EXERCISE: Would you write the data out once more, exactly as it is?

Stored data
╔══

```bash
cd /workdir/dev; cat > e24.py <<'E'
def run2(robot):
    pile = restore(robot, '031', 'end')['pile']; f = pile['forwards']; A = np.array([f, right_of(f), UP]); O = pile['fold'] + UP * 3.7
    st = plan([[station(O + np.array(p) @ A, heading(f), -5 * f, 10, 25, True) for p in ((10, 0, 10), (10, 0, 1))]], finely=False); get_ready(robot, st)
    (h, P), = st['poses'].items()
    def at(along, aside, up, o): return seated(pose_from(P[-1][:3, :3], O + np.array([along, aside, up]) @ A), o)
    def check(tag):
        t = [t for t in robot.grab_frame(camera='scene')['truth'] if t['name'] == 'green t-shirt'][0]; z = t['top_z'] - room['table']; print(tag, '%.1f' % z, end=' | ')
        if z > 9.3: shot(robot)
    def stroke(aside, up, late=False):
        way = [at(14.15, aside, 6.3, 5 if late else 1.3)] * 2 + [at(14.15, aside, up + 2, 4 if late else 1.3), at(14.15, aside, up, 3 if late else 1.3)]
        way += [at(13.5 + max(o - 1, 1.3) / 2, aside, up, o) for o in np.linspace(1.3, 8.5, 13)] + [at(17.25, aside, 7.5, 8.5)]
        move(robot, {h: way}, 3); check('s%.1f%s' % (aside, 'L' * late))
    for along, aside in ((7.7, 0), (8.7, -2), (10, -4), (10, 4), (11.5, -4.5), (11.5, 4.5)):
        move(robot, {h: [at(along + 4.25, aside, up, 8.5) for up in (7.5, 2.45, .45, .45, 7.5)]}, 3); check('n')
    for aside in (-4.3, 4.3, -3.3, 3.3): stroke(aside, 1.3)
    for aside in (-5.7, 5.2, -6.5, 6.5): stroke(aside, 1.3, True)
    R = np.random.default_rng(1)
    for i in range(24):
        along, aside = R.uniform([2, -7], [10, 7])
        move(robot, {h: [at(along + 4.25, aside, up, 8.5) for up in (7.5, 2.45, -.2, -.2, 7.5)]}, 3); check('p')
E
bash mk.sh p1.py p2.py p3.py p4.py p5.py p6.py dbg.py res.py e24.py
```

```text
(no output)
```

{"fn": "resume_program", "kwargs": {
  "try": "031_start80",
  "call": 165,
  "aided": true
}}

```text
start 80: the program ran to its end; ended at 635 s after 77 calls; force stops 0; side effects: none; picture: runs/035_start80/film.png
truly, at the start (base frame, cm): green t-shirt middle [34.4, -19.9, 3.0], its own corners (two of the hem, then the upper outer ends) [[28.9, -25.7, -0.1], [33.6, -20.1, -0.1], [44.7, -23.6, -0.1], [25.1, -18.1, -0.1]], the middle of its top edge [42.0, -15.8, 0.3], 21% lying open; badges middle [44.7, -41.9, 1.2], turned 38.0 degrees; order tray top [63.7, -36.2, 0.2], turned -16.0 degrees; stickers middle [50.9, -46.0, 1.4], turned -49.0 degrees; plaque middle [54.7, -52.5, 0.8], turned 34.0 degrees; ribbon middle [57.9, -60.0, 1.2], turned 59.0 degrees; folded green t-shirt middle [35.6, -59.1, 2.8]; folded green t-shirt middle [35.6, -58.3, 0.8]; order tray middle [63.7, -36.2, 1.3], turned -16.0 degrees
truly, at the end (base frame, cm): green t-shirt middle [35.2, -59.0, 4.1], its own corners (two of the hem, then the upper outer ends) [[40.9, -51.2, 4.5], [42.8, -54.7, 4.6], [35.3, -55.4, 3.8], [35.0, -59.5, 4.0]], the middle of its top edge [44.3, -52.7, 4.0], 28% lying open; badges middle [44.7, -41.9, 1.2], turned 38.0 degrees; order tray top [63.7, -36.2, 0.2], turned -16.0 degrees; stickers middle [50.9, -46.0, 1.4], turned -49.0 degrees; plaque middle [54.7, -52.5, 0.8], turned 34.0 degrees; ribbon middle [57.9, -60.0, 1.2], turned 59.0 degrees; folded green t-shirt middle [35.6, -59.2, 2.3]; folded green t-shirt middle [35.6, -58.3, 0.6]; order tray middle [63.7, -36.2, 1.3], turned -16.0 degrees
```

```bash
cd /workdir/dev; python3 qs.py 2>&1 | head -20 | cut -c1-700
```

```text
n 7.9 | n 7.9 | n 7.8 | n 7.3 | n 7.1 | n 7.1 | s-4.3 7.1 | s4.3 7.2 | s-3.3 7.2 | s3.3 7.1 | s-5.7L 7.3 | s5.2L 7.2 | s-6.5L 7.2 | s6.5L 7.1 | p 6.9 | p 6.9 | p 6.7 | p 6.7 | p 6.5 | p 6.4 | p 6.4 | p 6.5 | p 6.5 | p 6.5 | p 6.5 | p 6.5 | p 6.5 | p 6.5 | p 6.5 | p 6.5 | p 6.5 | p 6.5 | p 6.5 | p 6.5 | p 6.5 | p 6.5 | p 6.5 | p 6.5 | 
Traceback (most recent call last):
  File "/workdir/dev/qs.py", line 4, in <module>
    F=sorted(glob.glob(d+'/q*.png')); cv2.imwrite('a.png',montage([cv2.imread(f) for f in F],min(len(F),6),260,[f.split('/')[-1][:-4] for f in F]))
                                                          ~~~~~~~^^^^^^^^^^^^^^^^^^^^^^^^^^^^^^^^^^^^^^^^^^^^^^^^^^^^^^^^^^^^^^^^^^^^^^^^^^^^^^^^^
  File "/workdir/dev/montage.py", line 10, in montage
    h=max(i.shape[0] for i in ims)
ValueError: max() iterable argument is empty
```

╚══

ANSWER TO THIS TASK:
```bash
cd /workdir/dev; cat > e24.py <<'E'
def run2(robot):
    pile = restore(robot, '031', 'end')['pile']; f = pile['forwards']; A = np.array([f, right_of(f), UP]); O = pile['fold'] + UP * 3.7
    st = plan([[station(O + np.array(p) @ A, heading(f), -5 * f, 10, 25, True) for p in ((10, 0, 10), (10, 0, 1))]], finely=False); get_ready(robot, st)
    (h, P), = st['poses'].items()
    def at(along, aside, up, o): return seated(pose_from(P[-1][:3, :3], O + np.array([along, aside, up]) @ A), o)
    def check(tag):
        t = [t for t in robot.grab_frame(camera='scene')['truth'] if t['name'] == 'green t-shirt'][0]; z = t['top_z'] - room['table']; print(tag, '%.1f' % z, end=' | ')
        if z > 9.3: shot(robot)
    def stroke(aside, up, late=False):
        way = [at(14.15, aside, 6.3, 5 if late else 1.3)] * 2 + [at(14.15, aside, up + 2, 4 if late else 1.3), at(14.15, aside, up, 3 if late else 1.3)]
        way += [at(13.5 + max(o - 1, 1.3) / 2, aside, up, o) for o in np.linspace(1.3, 8.5, 13)] + [at(17.25, aside, 7.5, 8.5)]
        move(robot, {h: way}, 3); check('s%.1f%s' % (aside, 'L' * late))
    for along, aside in ((7.7, 0), (8.7, -2), (10, -4), (10, 4), (11.5, -4.5), (11.5, 4.5)):
        move(robot, {h: [at(along + 4.25, aside, up, 8.5) for up in (7.5, 2.45, .45, .45, 7.5)]}, 3); check('n')
    for aside in (-4.3, 4.3, -3.3, 3.3): stroke(aside, 1.3)
    for aside in (-5.7, 5.2, -6.5, 6.5): stroke(aside, 1.3, True)
    R = np.random.default_rng(1)
    for i in range(24):
        along, aside = R.uniform([2, -7], [10, 7])
        move(robot, {h: [at(along + 4.25, aside, up, 8.5) for up in (7.5, 2.45, -.2, -.2, 7.5)]}, 3); check('p')
E
bash mk.sh p1.py p2.py p3.py p4.py p5.py p6.py dbg.py res.py e24.py
```

```text
(no output)
```

{"fn": "resume_program", "kwargs": {
  "try": "031_start80",
  "call": 165,
  "aided": true
}}

```text
start 80: the program ran to its end; ended at 635 s after 77 calls; force stops 0; side effects: none; picture: runs/035_start80/film.png
truly, at the start (base frame, cm): green t-shirt middle [34.4, -19.9, 3.0], its own corners (two of the hem, then the upper outer ends) [[28.9, -25.7, -0.1], [33.6, -20.1, -0.1], [44.7, -23.6, -0.1], [25.1, -18.1, -0.1]], the middle of its top edge [42.0, -15.8, 0.3], 21% lying open; badges middle [44.7, -41.9, 1.2], turned 38.0 degrees; order tray top [63.7, -36.2, 0.2], turned -16.0 degrees; stickers middle [50.9, -46.0, 1.4], turned -49.0 degrees; plaque middle [54.7, -52.5, 0.8], turned 34.0 degrees; ribbon middle [57.9, -60.0, 1.2], turned 59.0 degrees; folded green t-shirt middle [35.6, -59.1, 2.8]; folded green t-shirt middle [35.6, -58.3, 0.8]; order tray middle [63.7, -36.2, 1.3], turned -16.0 degrees
truly, at the end (base frame, cm): green t-shirt middle [35.2, -59.0, 4.1], its own corners (two of the hem, then the upper outer ends) [[40.9, -51.2, 4.5], [42.8, -54.7, 4.6], [35.3, -55.4, 3.8], [35.0, -59.5, 4.0]], the middle of its top edge [44.3, -52.7, 4.0], 28% lying open; badges middle [44.7, -41.9, 1.2], turned 38.0 degrees; order tray top [63.7, -36.2, 0.2], turned -16.0 degrees; stickers middle [50.9, -46.0, 1.4], turned -49.0 degrees; plaque middle [54.7, -52.5, 0.8], turned 34.0 degrees; ribbon middle [57.9, -60.0, 1.2], turned 59.0 degrees; folded green t-shirt middle [35.6, -59.2, 2.3]; folded green t-shirt middle [35.6, -58.3, 0.6]; order tray middle [63.7, -36.2, 1.3], turned -16.0 degrees
```

```bash
cd /workdir/dev; python3 qs.py 2>&1 | head -20 | cut -c1-700
```

```text
n 7.9 | n 7.9 | n 7.8 | n 7.3 | n 7.1 | n 7.1 | s-4.3 7.1 | s4.3 7.2 | s-3.3 7.2 | s3.3 7.1 | s-5.7L 7.3 | s5.2L 7.2 | s-6.5L 7.2 | s6.5L 7.1 | p 6.9 | p 6.9 | p 6.7 | p 6.7 | p 6.5 | p 6.4 | p 6.4 | p 6.5 | p 6.5 | p 6.5 | p 6.5 | p 6.5 | p 6.5 | p 6.5 | p 6.5 | p 6.5 | p 6.5 | p 6.5 | p 6.5 | p 6.5 | p 6.5 | p 6.5 | p 6.5 | p 6.5 | 
Traceback (most recent call last):
  File "/workdir/dev/qs.py", line 4, in <module>
    F=sorted(glob.glob(d+'/q*.png')); cv2.imwrite('a.png',montage([cv2.imread(f) for f in F],min(len(F),6),260,[f.split('/')[-1][:-4] for f in F]))
                                                          ~~~~~~~^^^^^^^^^^^^^^^^^^^^^^^^^^^^^^^^^^^^^^^^^^^^^^^^^^^^^^^^^^^^^^^^^^^^^^^^^^^^^^^^^
  File "/workdir/dev/montage.py", line 10, in montage
    h=max(i.shape[0] for i in ims)
ValueError: max() iterable argument is empty
```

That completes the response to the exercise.